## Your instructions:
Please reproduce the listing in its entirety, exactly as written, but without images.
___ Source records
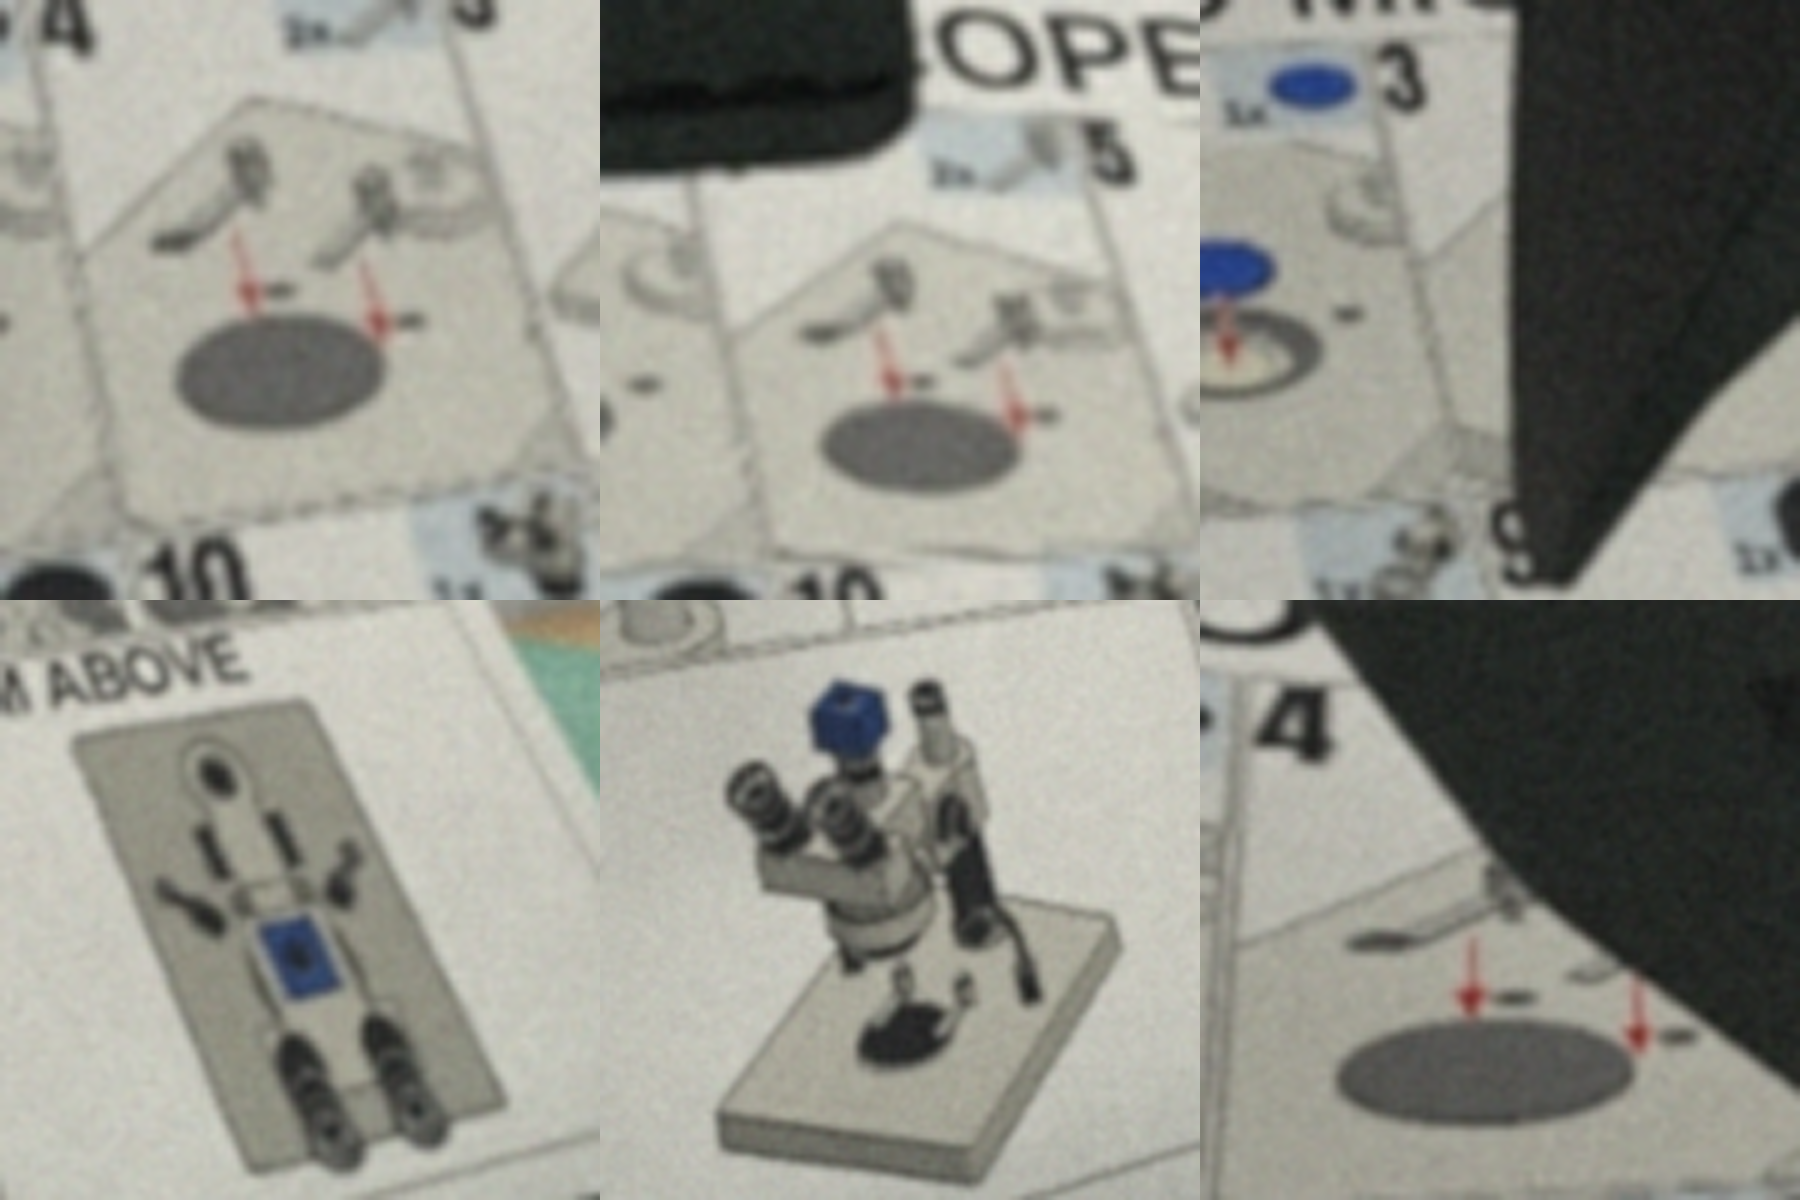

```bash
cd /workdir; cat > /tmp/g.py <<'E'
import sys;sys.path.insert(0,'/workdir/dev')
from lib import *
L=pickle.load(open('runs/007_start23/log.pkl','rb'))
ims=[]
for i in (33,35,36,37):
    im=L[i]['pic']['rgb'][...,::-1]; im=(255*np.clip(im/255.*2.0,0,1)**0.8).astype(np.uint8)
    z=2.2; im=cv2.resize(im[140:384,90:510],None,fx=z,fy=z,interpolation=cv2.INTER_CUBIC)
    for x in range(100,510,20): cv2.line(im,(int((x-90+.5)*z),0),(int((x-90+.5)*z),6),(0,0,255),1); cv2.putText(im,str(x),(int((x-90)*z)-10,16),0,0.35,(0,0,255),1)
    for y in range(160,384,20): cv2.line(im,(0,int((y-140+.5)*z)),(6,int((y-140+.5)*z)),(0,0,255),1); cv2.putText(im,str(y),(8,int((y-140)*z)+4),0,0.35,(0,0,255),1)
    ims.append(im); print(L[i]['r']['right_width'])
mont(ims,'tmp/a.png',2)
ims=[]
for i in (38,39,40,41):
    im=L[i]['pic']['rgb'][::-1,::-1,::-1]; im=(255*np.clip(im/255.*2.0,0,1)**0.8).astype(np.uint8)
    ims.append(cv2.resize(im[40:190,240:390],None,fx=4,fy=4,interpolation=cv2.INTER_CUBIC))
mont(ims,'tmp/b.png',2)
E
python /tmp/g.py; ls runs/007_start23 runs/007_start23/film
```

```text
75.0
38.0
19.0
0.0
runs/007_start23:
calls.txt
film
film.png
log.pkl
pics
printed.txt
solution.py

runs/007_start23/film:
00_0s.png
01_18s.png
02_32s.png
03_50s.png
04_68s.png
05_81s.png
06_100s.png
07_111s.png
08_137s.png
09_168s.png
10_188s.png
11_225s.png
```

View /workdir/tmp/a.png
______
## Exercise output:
```bash
cd /workdir; cat > /tmp/g.py <<'E'
import sys;sys.path.insert(0,'/workdir/dev')
from lib import *
L=pickle.load(open('runs/007_start23/log.pkl','rb'))
ims=[]
for i in (33,35,36,37):
    im=L[i]['pic']['rgb'][...,::-1]; im=(255*np.clip(im/255.*2.0,0,1)**0.8).astype(np.uint8)
    z=2.2; im=cv2.resize(im[140:384,90:510],None,fx=z,fy=z,interpolation=cv2.INTER_CUBIC)
    for x in range(100,510,20): cv2.line(im,(int((x-90+.5)*z),0),(int((x-90+.5)*z),6),(0,0,255),1); cv2.putText(im,str(x),(int((x-90)*z)-10,16),0,0.35,(0,0,255),1)
    for y in range(160,384,20): cv2.line(im,(0,int((y-140+.5)*z)),(6,int((y-140+.5)*z)),(0,0,255),1); cv2.putText(im,str(y),(8,int((y-140)*z)+4),0,0.35,(0,0,255),1)
    ims.append(im); print(L[i]['r']['right_width'])
mont(ims,'tmp/a.png',2)
ims=[]
for i in (38,39,40,41):
    im=L[i]['pic']['rgb'][::-1,::-1,::-1]; im=(255*np.clip(im/255.*2.0,0,1)**0.8).astype(np.uint8)
    ims.append(cv2.resize(im[40:190,240:390],None,fx=4,fy=4,interpolation=cv2.INTER_CUBIC))
mont(ims,'tmp/b.png',2)
E
python /tmp/g.py; ls runs/007_start23 runs/007_start23/film
```

```text
75.0
38.0
19.0
0.0
runs/007_start23:
calls.txt
film
film.png
log.pkl
pics
printed.txt
solution.py

runs/007_start23/film:
00_0s.png
01_18s.png
02_32s.png
03_50s.png
04_68s.png
05_81s.png
06_100s.png
07_111s.png
08_137s.png
09_168s.png
10_188s.png
11_225s.png
```

View /workdir/tmp/a.png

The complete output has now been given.